Petrelis has routinely championed causes that would have otherwise gotten scant media attention. He will be joined in Washington with his friend and fellow activist Wayne Turner. Both were members of the AIDS activist group ACT UP.
He organized boycotts against Miller and Marlboro because their parent company was the largest corporate donor to Senator Jesse Helms, and boycotts against Florida orange juice when growers hired Rush Limbaugh as a spokesperson, and the Coors Brewery for its donations to antigay think tanks.
In November of 2001, he and another activist were arrested for harassing the San Francisco Chronicle and the San Francisco Health Department with obscene and threatening phone calls regarding a proposed federal quarantine on people with AIDS.

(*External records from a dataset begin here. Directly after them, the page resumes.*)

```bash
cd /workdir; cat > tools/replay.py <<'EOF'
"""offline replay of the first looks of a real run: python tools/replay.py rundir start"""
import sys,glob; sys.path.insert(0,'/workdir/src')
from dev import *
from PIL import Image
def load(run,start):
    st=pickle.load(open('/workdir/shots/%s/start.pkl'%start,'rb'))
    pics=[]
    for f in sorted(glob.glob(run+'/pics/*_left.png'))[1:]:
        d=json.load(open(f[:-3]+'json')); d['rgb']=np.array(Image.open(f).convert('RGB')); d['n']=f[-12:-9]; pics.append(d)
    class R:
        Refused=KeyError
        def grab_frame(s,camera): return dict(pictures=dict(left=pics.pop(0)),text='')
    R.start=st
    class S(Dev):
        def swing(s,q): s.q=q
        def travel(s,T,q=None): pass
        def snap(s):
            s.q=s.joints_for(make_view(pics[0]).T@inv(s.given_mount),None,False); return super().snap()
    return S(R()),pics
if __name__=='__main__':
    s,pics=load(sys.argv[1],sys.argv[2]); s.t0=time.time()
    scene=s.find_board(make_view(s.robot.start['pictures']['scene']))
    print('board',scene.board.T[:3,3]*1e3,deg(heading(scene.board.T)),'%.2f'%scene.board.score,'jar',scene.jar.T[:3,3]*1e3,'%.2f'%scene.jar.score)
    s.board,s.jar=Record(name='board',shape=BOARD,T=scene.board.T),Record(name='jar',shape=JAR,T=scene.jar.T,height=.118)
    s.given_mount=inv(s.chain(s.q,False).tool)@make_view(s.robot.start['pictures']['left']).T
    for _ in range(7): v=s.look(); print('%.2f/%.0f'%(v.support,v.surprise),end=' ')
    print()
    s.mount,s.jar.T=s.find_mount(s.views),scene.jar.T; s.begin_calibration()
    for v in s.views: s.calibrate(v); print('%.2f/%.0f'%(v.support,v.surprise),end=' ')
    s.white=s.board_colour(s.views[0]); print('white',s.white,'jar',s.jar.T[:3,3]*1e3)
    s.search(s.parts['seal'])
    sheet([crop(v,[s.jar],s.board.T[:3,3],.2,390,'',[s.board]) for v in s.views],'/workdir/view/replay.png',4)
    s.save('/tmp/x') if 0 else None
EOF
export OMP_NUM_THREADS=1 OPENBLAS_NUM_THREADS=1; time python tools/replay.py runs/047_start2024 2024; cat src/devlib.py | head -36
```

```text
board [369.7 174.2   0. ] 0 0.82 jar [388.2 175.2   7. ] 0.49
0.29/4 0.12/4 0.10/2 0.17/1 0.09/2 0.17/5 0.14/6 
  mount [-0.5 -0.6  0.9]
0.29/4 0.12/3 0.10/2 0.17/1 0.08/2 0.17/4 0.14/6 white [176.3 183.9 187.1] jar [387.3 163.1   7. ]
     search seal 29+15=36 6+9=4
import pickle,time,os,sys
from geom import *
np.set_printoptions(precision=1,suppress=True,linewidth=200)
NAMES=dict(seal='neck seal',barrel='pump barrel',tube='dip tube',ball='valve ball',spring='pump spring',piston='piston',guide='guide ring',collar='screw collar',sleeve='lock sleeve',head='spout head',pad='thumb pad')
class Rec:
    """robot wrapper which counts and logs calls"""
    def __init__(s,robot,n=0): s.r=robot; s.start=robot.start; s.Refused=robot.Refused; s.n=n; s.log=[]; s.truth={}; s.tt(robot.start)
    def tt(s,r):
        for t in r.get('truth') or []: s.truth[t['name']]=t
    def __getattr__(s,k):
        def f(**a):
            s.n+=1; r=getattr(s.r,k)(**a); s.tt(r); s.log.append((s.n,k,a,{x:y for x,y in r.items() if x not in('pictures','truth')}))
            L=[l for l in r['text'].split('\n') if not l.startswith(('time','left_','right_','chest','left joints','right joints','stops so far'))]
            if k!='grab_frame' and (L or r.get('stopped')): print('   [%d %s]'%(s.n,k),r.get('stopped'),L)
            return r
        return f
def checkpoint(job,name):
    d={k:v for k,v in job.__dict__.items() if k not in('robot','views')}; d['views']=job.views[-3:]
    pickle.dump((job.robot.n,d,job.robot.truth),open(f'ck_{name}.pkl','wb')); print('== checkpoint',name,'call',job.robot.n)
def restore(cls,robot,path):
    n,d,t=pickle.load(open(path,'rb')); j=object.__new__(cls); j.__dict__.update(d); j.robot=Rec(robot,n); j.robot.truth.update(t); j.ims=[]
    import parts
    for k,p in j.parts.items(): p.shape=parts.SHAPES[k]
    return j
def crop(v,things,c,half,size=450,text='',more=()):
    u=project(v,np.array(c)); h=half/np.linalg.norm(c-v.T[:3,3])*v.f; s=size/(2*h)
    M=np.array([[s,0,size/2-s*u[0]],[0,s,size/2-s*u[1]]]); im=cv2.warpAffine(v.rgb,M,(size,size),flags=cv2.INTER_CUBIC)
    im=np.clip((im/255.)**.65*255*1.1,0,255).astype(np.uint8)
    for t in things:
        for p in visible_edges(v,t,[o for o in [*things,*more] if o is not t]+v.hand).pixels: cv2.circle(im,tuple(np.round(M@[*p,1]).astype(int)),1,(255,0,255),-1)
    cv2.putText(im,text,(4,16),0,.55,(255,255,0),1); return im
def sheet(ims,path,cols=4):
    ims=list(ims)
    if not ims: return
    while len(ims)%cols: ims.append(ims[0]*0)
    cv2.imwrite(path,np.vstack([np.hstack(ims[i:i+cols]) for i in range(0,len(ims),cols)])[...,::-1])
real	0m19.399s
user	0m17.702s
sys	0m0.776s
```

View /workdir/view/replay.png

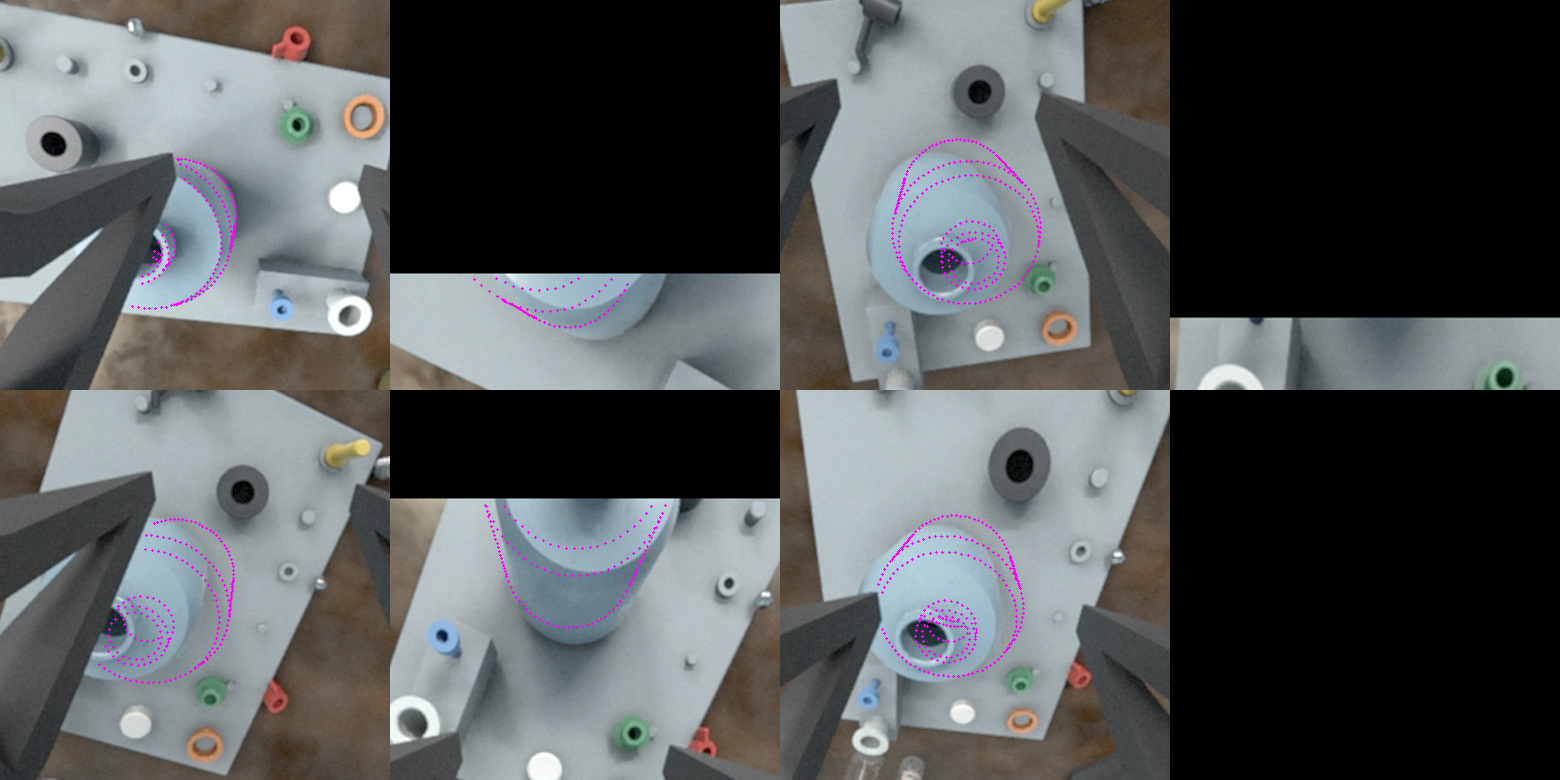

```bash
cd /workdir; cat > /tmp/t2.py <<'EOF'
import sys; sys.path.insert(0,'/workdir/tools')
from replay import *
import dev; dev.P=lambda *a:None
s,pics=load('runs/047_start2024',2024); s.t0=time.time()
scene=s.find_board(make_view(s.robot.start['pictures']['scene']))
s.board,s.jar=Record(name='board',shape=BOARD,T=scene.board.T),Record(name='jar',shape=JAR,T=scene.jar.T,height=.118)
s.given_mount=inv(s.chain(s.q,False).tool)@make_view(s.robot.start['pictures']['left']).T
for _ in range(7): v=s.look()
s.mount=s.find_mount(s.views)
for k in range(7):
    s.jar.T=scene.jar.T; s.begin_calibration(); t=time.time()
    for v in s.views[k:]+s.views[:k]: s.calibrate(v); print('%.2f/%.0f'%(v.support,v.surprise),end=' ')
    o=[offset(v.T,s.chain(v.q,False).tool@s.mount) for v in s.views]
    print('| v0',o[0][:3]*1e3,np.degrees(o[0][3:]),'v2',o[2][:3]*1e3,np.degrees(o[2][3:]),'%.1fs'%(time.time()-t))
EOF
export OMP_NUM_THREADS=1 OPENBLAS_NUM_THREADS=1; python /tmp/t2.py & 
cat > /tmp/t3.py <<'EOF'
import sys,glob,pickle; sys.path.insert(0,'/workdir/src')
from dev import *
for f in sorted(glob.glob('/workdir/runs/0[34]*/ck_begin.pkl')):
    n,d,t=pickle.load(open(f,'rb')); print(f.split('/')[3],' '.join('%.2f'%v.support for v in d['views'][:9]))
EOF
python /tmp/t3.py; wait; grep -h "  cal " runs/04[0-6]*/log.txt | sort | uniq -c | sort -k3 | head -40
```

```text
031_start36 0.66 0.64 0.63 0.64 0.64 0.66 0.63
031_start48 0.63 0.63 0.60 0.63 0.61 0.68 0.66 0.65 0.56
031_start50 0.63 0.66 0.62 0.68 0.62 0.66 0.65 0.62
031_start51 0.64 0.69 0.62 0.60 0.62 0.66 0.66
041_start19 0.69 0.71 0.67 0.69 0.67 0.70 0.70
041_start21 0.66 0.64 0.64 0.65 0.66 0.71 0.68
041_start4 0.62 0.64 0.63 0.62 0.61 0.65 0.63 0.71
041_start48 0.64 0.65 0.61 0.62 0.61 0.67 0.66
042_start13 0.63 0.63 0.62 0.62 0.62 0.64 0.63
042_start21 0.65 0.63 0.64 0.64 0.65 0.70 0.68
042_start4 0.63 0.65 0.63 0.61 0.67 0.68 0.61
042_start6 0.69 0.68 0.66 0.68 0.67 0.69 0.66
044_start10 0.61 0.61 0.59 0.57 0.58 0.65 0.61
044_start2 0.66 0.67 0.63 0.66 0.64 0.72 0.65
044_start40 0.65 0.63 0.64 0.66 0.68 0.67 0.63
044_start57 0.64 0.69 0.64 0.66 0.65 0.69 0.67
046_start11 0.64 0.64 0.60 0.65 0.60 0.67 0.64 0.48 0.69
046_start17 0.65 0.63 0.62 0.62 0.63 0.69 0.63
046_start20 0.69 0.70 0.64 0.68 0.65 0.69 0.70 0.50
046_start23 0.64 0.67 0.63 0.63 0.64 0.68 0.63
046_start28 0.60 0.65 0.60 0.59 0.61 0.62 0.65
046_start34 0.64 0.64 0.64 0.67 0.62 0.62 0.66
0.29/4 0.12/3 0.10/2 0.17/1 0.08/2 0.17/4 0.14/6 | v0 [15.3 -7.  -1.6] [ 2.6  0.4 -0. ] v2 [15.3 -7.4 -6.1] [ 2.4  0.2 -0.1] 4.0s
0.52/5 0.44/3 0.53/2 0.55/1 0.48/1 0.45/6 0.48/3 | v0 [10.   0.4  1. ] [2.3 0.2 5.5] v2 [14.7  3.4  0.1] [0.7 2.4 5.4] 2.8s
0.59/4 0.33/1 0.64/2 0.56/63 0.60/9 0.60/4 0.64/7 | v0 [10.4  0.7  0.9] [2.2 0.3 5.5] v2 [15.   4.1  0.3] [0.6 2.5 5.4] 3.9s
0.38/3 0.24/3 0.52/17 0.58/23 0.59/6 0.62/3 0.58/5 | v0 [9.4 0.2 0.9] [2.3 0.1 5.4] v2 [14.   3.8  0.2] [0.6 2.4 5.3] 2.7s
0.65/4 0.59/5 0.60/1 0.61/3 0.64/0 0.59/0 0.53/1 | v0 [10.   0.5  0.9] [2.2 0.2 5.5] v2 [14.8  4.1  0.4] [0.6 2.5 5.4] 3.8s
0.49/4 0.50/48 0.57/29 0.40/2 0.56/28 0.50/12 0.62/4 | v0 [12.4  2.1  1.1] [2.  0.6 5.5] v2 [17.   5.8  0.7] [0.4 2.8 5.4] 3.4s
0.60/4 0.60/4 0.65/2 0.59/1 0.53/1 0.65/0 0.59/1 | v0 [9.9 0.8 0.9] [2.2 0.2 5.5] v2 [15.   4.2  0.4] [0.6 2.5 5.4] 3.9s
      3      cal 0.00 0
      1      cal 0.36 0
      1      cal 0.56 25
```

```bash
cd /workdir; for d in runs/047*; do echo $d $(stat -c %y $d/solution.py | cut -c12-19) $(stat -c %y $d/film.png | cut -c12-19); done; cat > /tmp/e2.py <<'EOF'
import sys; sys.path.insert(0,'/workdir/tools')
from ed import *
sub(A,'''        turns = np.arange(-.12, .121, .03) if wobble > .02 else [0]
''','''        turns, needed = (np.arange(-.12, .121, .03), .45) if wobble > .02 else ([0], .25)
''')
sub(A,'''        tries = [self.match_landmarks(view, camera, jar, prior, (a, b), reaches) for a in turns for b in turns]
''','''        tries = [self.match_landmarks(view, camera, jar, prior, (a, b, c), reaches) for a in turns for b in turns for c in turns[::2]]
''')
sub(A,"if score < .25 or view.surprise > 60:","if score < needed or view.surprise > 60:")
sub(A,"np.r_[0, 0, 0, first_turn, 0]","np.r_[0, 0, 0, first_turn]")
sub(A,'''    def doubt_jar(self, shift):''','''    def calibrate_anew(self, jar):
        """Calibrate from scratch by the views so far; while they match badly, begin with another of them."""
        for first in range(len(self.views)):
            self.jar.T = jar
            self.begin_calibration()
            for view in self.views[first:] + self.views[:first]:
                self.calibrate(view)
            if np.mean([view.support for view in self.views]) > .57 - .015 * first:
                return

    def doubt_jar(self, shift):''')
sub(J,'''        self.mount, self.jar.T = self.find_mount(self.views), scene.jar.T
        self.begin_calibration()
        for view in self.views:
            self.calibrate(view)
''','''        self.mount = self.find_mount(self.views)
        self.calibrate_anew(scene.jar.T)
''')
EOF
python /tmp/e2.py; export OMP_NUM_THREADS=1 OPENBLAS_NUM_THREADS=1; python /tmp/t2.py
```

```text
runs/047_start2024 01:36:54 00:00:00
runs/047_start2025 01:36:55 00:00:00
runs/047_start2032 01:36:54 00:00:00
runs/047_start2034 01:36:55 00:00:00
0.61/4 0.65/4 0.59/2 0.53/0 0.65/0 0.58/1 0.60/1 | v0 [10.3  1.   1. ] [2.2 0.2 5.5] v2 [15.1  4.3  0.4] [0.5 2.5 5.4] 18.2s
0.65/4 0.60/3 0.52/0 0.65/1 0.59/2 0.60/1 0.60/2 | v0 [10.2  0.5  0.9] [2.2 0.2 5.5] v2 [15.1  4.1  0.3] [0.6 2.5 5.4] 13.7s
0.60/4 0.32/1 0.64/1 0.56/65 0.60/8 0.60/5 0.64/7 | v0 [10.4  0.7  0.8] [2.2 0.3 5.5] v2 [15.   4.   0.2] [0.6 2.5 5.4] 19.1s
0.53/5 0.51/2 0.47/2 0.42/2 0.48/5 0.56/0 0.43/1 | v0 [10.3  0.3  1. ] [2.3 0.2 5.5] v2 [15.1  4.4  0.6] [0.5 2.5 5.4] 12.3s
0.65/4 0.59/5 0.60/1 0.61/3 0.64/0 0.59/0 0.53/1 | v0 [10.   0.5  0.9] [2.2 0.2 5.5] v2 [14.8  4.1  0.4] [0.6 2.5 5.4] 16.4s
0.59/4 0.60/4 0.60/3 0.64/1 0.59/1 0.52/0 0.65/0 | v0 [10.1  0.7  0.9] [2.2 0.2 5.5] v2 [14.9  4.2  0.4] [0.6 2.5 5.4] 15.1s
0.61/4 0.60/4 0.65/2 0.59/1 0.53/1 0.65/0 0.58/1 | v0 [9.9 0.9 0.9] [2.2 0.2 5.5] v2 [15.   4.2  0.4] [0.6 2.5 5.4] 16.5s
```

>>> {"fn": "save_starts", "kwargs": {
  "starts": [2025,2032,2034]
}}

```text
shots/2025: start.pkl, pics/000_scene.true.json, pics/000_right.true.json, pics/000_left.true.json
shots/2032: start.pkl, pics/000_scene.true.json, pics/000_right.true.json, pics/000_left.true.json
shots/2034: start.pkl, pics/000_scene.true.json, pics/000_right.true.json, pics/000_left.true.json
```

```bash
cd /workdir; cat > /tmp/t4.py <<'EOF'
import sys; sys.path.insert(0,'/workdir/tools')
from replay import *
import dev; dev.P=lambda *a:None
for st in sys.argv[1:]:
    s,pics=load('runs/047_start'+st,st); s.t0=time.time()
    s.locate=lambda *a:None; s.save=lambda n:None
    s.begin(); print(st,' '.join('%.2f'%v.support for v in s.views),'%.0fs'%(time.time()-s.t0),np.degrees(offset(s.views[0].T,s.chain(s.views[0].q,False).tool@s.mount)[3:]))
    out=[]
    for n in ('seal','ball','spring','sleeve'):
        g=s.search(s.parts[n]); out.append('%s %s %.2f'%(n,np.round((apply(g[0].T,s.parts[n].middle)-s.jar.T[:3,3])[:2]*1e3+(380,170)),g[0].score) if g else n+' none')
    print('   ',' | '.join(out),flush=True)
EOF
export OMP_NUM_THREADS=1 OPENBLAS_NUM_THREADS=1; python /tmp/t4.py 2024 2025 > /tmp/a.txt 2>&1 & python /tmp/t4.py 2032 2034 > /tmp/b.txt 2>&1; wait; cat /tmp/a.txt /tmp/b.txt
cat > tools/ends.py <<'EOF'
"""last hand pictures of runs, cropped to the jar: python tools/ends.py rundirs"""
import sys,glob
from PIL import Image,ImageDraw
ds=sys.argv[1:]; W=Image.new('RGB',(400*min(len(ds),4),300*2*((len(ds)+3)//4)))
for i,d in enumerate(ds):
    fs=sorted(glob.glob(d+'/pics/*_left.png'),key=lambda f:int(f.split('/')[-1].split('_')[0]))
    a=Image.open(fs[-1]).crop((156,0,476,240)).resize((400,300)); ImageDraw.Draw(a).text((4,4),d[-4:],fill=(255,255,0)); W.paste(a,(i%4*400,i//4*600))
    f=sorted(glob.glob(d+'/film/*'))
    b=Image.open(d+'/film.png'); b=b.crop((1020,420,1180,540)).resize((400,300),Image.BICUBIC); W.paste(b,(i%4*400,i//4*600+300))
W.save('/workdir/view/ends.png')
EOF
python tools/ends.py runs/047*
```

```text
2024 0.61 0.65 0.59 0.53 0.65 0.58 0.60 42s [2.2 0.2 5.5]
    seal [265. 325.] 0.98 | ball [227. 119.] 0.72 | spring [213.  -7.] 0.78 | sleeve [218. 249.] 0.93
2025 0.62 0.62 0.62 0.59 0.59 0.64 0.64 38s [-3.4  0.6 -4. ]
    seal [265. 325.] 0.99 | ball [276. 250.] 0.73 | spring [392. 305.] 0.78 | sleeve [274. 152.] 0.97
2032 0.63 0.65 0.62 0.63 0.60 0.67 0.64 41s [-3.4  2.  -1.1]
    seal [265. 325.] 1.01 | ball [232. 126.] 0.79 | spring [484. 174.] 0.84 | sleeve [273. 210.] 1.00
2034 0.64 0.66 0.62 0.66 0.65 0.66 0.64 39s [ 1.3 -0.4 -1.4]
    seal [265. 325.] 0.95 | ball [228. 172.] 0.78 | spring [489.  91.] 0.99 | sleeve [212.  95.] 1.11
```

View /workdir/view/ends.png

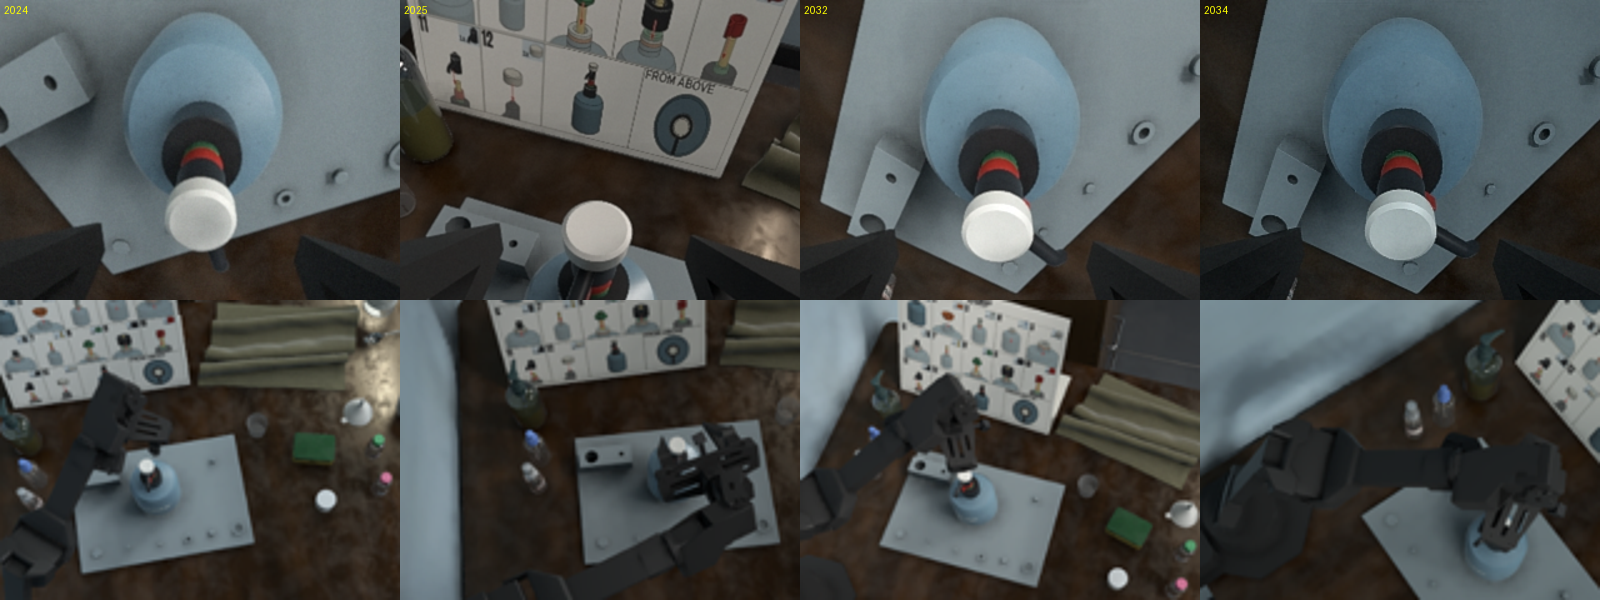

All felony charges were dismissed in July 2003. Petrelis plead no contest to two charges of obscene phone calls.
Ultimately, Petrelis says he hopes Bush will agree to release his files. He noted that even candidate’s wives – Theresa Heinz Kerry – had begun releasing personal information. Heinz Kerry released her tax returns.
“The candidates have released financial and medical records to the press,” he said. “I think that’s good thing, and I think they should release their FBI files.”
“I would hope that the media scrutiny of the files would be equal to that on Kerry’s files,” he concluded.